The postwar period saw many of Scotland’s rural areas scarred with nondescript bungalows and ill-proportioned kit houses, with neither typology built with much concern for their impact on the country’s rich diversity of landscapes, architectural traditions and local cultures. Yet, it may be that the fundamental construction of many of these buildings remains relatively sound and, in a world increasingly aware of the benefits to be had from the application of Circular Economy principles, the question arises of how much, rather than how little, of the existing fabric can be repurposed through the application of some creative design thinking.
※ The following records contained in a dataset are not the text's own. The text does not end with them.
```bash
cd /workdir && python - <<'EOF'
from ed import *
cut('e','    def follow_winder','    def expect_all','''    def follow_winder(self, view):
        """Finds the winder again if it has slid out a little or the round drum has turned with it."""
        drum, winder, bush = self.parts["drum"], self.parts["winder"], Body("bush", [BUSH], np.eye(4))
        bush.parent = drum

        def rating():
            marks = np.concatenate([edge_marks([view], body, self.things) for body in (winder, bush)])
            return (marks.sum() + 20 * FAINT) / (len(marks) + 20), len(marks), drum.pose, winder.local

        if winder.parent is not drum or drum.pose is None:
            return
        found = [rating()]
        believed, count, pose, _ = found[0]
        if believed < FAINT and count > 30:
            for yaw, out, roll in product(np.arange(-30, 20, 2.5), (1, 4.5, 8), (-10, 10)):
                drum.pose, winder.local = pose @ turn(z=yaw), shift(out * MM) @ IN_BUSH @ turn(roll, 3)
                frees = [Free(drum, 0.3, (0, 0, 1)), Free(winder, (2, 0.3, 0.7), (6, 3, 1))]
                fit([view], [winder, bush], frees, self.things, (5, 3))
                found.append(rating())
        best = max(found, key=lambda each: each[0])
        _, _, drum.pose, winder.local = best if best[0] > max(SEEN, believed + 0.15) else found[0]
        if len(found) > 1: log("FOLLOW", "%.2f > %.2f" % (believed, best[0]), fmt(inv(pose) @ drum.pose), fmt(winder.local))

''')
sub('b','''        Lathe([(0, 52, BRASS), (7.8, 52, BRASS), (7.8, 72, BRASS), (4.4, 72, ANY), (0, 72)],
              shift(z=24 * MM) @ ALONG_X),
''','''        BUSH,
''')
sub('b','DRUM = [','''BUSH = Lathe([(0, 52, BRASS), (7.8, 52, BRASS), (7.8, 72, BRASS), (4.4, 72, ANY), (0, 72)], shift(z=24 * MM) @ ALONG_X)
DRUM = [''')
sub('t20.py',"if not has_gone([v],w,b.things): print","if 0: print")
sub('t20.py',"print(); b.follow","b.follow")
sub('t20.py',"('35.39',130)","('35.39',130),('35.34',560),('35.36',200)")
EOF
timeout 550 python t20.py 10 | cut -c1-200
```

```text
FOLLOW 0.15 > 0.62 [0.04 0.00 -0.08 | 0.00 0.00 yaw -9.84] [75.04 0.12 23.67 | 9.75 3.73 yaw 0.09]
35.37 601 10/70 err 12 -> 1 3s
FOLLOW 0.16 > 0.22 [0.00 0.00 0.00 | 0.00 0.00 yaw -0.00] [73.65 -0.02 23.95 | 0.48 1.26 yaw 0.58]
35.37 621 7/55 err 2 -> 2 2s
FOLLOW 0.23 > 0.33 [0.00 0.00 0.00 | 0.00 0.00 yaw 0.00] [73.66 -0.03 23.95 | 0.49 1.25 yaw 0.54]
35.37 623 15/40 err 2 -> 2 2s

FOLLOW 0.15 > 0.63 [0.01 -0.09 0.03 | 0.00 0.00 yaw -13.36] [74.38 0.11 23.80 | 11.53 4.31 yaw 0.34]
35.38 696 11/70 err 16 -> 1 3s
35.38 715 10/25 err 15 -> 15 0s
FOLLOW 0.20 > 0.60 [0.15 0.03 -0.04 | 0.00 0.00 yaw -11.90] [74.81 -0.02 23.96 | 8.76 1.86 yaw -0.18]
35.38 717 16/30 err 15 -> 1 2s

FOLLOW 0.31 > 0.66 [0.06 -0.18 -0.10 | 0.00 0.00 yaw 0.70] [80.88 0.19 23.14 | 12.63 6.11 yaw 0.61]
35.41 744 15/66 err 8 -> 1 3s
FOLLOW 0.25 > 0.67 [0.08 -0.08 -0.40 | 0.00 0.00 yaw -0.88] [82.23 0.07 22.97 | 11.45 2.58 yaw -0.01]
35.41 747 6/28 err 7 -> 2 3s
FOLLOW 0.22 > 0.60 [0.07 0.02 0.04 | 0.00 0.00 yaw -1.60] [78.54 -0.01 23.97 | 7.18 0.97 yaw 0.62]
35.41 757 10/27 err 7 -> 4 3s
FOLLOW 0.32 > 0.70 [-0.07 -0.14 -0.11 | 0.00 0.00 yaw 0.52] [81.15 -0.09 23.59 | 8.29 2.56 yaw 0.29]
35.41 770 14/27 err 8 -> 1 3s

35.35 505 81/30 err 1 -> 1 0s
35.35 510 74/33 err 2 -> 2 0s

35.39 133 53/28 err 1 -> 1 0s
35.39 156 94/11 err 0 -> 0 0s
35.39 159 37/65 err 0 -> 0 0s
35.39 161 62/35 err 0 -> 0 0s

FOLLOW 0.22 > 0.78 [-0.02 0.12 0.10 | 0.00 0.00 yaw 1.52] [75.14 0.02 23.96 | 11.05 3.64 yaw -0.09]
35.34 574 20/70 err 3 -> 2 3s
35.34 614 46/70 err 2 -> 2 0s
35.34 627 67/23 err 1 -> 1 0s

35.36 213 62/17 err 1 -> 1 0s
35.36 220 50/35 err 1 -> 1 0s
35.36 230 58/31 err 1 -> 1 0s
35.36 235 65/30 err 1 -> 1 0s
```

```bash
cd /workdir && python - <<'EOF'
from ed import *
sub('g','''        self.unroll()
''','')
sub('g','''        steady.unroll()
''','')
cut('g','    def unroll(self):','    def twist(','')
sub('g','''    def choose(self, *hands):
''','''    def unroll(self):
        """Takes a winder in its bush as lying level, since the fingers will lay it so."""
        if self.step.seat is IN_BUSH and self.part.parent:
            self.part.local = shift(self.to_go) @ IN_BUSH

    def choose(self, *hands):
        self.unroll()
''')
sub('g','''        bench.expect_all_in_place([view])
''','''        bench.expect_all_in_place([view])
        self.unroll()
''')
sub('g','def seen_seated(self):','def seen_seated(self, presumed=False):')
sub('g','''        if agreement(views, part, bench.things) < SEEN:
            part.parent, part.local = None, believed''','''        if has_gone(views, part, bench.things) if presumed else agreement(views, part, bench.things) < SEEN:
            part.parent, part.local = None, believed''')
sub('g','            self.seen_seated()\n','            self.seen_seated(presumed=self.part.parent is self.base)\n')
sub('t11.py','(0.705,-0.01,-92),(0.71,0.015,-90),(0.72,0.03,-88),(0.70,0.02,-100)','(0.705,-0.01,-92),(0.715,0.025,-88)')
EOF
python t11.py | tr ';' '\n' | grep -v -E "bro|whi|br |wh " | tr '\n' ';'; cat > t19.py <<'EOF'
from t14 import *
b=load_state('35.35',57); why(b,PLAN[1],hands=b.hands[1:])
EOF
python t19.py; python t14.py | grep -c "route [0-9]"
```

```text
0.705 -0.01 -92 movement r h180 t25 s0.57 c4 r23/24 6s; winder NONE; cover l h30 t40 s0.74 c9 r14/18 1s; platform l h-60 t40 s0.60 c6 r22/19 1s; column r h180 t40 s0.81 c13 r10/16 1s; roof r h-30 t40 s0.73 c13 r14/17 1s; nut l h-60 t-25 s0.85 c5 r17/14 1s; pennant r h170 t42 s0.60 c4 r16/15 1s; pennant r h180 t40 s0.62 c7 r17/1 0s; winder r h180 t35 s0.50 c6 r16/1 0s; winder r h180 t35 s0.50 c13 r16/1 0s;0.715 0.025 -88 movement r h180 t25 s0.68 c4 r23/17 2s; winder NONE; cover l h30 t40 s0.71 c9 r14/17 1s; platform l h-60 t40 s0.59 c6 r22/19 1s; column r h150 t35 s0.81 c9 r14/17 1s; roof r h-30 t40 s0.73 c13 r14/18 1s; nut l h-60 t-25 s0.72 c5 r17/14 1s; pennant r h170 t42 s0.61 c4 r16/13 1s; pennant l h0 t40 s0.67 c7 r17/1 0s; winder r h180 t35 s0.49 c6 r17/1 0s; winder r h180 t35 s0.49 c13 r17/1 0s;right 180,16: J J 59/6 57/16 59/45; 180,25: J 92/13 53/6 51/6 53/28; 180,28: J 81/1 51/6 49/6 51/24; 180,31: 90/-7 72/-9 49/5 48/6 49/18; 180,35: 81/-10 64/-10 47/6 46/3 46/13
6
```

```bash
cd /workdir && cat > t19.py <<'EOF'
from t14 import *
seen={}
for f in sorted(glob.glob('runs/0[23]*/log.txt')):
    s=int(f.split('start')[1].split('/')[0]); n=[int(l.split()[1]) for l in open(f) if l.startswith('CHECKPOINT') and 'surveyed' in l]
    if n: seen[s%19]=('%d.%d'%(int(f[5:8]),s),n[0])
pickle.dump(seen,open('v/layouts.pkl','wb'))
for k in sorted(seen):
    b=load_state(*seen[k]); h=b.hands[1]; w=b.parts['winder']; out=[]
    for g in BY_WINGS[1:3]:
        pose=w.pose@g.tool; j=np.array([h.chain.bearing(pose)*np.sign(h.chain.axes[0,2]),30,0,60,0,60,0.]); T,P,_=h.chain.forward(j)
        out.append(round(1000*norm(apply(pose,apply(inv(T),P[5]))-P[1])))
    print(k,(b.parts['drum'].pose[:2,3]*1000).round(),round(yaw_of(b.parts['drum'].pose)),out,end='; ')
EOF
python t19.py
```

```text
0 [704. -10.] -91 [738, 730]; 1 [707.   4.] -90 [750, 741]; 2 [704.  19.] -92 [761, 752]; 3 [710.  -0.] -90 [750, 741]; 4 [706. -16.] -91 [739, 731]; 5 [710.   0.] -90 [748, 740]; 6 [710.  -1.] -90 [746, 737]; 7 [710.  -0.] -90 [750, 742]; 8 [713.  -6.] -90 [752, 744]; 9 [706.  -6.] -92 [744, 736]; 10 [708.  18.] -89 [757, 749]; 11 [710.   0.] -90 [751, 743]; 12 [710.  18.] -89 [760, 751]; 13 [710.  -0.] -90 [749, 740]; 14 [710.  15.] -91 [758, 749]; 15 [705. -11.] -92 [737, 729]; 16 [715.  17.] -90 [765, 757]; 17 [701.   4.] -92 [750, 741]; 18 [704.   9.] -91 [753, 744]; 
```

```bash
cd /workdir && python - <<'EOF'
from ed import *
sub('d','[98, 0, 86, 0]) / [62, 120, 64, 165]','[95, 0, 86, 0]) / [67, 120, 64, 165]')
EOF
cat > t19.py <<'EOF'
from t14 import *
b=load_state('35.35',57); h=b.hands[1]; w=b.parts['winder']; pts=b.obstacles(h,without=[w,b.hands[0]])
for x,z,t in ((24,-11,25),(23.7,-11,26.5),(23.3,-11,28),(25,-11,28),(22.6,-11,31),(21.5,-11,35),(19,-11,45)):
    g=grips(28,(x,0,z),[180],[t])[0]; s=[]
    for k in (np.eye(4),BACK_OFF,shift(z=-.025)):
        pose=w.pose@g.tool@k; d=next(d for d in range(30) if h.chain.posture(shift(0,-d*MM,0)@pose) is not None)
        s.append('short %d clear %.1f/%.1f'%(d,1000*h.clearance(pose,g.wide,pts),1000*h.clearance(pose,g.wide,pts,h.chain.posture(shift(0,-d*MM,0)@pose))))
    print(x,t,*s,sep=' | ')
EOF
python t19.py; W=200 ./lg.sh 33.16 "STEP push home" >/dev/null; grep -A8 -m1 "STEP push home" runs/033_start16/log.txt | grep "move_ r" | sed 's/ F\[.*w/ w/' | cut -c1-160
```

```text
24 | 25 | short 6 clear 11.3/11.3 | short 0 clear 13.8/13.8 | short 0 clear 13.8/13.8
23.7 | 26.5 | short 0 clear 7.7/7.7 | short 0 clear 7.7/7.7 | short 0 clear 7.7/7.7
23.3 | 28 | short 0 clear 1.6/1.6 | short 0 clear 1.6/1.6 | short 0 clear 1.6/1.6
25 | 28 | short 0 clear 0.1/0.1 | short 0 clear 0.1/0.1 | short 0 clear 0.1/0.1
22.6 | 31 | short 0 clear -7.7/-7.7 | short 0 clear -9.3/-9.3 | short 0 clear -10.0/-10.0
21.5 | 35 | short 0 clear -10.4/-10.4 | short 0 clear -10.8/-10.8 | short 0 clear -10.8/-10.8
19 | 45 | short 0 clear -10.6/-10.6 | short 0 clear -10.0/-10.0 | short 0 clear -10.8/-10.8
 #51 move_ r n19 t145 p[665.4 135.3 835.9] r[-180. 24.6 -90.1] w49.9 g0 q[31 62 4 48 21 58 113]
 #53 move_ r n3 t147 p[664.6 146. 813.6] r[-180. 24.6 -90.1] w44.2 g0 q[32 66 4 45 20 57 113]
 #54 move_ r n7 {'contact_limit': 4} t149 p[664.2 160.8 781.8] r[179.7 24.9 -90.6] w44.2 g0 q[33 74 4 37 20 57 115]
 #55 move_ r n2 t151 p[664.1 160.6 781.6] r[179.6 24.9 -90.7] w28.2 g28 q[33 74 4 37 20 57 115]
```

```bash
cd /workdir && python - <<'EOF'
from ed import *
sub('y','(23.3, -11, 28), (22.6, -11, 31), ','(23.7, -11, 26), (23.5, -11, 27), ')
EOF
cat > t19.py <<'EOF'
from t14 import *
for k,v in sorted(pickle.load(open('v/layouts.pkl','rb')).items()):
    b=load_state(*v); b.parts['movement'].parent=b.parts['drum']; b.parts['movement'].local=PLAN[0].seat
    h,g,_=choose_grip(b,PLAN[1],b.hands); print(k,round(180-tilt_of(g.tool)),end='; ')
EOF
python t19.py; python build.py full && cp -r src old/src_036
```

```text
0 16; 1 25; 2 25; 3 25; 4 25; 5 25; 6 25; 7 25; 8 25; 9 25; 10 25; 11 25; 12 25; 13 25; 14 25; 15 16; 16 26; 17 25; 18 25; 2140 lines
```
In the case of A449 Architects’ design for Blakeburn Cottage (2015), near Melrose in the Scottish Borders, the starting point for renovation and extension was a characterless 1970s bungalow.
With demolition and construction of a new-build often a stumbling block with planners, the philosophy applied at Blakeburn Cottage has been to retain as much of the existing fabric as possible: a decision that allowed construction to move more quickly and that the process was cost-neutral relative to any VAT saving made through compete demolition.
Here, the house has all the appearance of being entirely new, but closer inspection reveals the palimpsest of the bungalow’s footprint, whilst the form of the gable ends has been driven by the profile of the host structure. Concrete chimney stacks also nod to the scale of the original building, with other alterations and additions subtly introduced: the old building underwent a full, internal strip-out to create more flexible space; the plan was lengthened at both ends; and ceilings removed and the roof opened up to provide double height space to every room.
The characteristics that give the impression that this house is new, however, are the taut-detailing of vertically-fixed larch rainscreen and the fine edge to the eaves of the slate-clad roof, features emphasised by the concealment of gutters and downpipes. Blakeburn appears as a minimal, modern home, its antecedent given unexpected new life, form and continuity.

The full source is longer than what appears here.